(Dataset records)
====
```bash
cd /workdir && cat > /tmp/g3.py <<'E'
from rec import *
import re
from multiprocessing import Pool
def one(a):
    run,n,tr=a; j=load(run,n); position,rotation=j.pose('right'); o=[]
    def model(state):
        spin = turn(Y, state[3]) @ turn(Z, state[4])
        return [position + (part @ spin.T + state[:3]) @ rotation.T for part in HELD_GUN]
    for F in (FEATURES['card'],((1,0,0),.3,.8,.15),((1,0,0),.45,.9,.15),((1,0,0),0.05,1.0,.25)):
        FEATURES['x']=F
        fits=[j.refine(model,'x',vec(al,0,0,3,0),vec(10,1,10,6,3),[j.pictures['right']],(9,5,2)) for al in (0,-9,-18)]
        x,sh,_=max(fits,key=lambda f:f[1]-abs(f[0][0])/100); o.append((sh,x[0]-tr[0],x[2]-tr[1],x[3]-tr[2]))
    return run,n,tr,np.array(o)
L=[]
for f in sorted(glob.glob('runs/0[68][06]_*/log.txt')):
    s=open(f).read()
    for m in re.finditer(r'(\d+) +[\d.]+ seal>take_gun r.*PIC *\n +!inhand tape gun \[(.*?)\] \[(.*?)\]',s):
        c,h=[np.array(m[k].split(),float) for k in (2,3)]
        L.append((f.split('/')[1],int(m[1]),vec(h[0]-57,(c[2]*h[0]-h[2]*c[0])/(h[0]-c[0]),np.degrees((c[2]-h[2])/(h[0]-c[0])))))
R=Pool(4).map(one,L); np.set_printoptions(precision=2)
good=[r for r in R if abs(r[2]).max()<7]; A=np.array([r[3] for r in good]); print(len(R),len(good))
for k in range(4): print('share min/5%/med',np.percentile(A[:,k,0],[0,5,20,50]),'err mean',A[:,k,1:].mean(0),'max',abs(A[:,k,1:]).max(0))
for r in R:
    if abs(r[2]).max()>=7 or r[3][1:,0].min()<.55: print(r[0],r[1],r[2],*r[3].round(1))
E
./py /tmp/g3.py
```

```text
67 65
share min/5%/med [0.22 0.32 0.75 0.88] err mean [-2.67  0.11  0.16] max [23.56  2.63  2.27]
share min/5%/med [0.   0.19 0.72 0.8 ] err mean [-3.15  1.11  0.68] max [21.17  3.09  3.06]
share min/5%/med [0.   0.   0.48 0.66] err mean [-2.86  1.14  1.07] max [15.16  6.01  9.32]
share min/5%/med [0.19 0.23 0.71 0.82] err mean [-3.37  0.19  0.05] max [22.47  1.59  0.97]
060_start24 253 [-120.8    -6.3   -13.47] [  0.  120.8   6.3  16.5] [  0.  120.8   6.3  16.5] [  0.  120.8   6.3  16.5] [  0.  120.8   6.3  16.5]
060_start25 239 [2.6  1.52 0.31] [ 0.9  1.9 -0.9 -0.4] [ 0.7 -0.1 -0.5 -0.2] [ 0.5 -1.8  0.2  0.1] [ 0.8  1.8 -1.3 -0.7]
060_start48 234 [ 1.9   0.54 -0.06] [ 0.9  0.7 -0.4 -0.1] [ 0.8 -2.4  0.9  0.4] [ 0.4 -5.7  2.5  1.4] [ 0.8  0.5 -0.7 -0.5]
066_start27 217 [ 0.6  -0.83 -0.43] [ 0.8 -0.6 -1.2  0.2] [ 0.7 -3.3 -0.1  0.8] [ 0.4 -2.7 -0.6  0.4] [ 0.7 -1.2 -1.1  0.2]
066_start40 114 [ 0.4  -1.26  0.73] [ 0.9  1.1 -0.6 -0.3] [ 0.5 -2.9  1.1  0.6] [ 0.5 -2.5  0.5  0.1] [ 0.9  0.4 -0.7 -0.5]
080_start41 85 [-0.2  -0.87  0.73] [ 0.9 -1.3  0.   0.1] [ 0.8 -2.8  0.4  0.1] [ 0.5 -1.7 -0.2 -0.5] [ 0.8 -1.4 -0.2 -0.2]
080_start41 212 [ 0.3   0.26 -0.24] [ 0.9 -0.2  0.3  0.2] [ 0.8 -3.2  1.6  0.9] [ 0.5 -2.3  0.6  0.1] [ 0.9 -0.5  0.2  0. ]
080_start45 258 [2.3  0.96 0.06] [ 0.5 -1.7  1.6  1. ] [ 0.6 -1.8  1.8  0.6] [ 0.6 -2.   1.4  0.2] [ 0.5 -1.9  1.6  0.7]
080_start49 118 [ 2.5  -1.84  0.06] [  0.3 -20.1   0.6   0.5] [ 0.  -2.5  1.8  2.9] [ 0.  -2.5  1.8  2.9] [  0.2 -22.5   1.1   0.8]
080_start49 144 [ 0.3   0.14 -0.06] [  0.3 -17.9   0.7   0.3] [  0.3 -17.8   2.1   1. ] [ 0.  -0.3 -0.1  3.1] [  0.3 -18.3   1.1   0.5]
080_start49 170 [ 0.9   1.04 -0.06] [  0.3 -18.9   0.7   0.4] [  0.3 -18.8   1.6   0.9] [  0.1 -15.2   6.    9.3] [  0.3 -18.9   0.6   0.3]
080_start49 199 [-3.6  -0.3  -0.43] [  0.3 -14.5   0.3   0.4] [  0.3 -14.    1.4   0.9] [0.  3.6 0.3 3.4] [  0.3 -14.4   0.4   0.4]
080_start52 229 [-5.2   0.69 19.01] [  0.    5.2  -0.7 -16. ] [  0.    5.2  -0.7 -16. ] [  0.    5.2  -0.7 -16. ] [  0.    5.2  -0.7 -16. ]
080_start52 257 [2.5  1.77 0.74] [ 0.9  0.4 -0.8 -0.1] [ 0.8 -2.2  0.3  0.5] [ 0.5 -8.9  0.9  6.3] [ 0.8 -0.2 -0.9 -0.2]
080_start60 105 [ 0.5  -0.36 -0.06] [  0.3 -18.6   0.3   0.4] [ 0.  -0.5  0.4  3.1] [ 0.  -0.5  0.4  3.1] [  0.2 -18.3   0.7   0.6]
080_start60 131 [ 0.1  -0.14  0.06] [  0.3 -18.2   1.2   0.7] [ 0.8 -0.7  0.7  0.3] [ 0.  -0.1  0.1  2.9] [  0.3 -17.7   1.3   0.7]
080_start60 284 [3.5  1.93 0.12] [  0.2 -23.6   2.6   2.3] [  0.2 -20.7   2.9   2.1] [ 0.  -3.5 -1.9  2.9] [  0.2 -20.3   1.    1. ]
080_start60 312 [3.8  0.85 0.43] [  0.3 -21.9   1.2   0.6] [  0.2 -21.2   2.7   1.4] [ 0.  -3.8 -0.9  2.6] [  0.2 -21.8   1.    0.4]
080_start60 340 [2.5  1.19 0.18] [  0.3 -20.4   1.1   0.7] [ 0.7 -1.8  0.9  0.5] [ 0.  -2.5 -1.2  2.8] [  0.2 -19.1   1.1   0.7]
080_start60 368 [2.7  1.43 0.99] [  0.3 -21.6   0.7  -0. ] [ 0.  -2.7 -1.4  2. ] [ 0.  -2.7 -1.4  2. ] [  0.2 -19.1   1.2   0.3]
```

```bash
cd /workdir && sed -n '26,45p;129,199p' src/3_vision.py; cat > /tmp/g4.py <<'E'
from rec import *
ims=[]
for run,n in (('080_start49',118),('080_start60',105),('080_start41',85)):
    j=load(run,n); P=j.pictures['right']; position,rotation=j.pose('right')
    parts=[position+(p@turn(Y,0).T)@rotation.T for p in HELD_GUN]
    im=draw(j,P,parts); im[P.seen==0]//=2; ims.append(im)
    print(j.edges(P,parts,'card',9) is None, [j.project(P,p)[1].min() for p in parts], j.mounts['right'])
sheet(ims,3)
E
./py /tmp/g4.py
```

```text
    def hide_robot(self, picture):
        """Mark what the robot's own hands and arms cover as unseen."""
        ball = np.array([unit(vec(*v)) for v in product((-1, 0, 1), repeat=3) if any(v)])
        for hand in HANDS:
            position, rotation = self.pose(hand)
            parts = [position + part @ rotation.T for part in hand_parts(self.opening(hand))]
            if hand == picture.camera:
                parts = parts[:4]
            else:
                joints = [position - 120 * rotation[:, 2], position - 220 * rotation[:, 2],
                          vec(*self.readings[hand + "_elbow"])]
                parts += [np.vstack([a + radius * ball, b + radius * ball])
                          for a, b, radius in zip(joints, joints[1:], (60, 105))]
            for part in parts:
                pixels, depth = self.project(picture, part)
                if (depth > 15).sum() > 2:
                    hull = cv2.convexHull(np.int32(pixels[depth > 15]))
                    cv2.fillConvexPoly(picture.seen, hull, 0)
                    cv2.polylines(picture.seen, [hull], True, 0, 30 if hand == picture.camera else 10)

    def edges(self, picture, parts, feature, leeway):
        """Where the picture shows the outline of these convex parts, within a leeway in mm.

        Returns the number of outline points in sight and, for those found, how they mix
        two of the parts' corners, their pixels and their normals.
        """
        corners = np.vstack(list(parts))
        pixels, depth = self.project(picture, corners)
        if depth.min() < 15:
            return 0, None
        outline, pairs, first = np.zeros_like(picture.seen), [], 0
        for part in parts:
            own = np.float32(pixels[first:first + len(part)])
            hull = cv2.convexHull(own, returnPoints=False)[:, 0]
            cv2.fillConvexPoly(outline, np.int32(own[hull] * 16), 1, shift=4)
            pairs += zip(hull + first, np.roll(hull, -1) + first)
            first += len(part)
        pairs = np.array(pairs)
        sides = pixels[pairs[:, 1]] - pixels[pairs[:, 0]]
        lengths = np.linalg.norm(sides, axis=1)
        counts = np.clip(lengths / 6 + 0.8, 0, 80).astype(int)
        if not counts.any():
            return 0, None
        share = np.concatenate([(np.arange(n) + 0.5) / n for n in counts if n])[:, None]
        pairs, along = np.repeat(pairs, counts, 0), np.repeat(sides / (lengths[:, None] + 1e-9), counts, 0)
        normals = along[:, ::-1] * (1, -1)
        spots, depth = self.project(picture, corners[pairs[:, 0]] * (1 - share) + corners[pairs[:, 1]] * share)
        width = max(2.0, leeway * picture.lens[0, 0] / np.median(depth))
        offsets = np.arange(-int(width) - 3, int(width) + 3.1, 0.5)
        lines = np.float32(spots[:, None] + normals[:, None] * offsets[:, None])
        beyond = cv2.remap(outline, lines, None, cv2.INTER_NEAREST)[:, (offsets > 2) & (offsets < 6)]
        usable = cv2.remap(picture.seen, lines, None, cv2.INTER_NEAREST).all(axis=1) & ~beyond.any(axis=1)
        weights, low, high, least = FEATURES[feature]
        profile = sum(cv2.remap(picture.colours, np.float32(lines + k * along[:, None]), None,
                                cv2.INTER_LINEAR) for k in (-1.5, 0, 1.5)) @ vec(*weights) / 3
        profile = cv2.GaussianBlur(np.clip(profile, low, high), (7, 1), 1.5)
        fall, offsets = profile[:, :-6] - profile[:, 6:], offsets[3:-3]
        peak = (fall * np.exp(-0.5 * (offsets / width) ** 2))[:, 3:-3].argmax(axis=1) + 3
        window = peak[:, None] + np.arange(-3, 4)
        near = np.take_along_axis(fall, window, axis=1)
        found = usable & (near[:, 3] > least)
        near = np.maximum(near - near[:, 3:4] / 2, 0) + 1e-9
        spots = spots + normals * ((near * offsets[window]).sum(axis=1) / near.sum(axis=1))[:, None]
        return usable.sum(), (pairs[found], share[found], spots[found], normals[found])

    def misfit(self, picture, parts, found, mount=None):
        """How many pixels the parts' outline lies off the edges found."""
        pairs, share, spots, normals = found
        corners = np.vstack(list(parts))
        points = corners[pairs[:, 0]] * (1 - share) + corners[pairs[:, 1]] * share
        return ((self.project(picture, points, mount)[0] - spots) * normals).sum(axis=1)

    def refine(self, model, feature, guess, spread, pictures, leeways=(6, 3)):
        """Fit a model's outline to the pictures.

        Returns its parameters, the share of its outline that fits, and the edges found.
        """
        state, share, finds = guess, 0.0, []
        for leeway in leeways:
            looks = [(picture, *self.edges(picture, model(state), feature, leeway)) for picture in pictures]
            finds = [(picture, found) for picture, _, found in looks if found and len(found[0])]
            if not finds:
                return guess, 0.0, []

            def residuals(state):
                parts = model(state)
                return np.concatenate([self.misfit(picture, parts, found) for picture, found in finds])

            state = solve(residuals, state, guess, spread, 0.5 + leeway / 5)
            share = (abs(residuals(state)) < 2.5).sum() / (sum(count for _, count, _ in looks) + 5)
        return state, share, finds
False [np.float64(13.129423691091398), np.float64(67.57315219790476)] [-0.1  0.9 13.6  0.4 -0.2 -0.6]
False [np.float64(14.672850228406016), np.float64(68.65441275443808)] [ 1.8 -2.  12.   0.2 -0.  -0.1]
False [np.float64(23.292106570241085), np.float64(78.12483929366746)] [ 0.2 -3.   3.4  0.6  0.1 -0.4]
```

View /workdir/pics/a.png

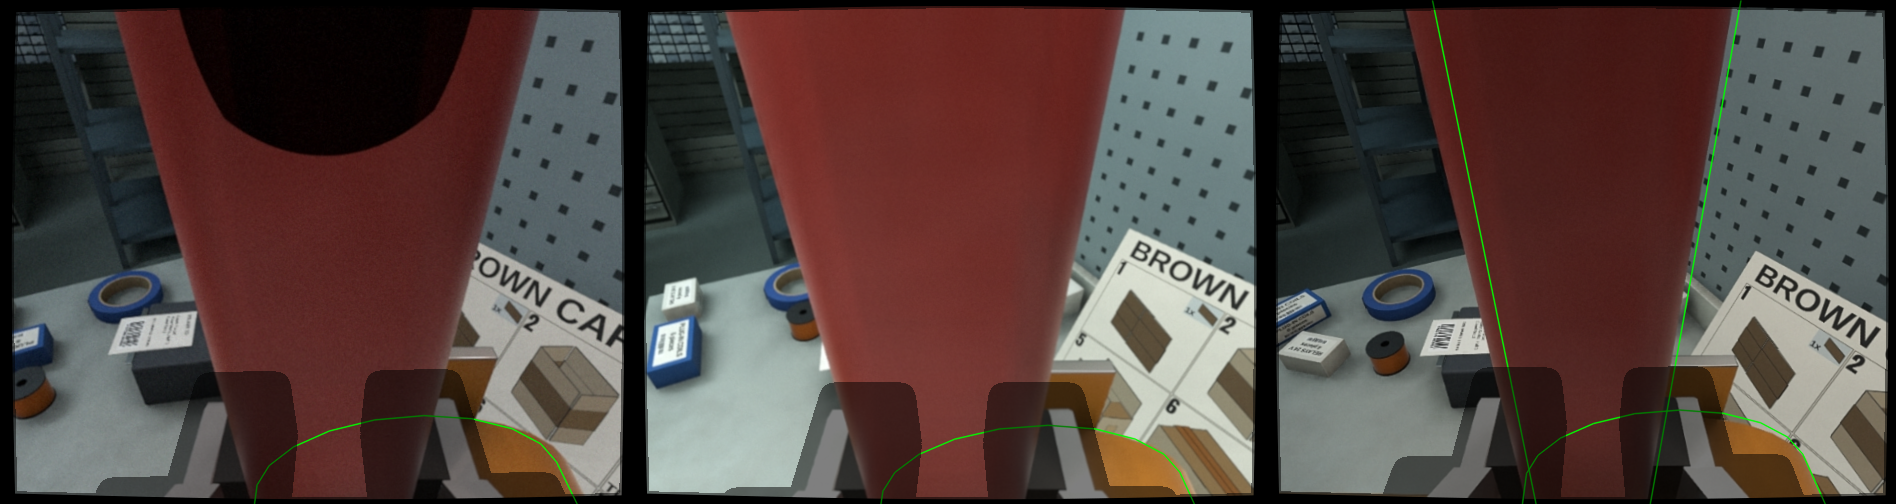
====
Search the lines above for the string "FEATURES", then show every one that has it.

    for F in (FEATURES['card'],((1,0,0),.3,.8,.15),((1,0,0),.45,.9,.15),((1,0,0),0.05,1.0,.25)):
        FEATURES['x']=F
        weights, low, high, least = FEATURES[feature]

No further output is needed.